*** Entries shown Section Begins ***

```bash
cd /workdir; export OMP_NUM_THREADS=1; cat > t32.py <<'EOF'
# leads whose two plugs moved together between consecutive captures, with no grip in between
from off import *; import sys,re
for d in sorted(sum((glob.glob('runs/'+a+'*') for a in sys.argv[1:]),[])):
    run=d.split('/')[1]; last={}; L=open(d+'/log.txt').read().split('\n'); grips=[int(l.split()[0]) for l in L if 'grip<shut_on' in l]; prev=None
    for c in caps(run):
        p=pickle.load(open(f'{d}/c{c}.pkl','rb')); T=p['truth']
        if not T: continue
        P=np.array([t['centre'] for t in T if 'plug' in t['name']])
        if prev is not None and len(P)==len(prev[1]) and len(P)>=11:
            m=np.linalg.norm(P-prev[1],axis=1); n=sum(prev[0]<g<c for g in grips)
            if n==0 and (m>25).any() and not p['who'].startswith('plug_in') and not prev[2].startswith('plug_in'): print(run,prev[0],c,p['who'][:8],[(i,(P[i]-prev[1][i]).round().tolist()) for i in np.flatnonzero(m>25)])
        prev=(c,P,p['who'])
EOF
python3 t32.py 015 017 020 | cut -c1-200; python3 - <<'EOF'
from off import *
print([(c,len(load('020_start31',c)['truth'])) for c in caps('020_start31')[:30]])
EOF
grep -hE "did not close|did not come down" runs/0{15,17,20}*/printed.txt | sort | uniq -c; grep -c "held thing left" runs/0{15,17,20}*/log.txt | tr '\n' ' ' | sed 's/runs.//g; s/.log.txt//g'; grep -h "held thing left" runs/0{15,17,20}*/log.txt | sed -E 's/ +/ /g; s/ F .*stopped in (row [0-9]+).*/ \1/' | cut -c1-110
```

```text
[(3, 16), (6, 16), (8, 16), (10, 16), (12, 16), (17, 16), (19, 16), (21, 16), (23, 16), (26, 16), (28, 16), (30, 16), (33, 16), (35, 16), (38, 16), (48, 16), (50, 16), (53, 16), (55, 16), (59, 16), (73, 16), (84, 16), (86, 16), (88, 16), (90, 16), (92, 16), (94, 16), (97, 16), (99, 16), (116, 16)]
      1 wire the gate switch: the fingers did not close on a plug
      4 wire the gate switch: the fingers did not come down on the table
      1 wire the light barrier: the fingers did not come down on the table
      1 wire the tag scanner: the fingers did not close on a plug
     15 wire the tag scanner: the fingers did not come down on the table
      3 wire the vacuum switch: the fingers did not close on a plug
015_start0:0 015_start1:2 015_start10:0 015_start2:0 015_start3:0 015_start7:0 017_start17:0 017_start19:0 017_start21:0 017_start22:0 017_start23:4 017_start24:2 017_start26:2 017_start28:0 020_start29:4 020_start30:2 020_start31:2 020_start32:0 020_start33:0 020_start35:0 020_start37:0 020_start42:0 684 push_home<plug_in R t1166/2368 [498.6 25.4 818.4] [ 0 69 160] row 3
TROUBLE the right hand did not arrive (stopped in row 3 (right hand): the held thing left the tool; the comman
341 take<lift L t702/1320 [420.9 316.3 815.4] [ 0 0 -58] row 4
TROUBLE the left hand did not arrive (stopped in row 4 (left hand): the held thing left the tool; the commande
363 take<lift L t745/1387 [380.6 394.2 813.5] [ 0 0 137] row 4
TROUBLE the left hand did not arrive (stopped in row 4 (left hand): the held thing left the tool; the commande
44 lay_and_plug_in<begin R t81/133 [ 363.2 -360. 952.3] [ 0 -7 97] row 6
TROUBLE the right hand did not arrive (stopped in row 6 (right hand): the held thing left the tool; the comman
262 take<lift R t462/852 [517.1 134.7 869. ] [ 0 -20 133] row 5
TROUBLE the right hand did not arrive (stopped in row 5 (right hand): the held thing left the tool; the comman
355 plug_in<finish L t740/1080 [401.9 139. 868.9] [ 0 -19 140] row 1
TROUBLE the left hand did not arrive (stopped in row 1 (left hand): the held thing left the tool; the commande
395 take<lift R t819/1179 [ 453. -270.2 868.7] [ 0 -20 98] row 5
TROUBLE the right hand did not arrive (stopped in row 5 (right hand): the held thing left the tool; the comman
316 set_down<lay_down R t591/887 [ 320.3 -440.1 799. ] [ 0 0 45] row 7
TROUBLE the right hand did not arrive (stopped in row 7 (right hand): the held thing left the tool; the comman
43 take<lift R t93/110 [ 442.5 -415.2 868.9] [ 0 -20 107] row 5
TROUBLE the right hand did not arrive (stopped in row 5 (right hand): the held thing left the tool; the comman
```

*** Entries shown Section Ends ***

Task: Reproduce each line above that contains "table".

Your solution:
      4 wire the gate switch: the fingers did not come down on the table
      1 wire the light barrier: the fingers did not come down on the table
     15 wire the tag scanner: the fingers did not come down on the table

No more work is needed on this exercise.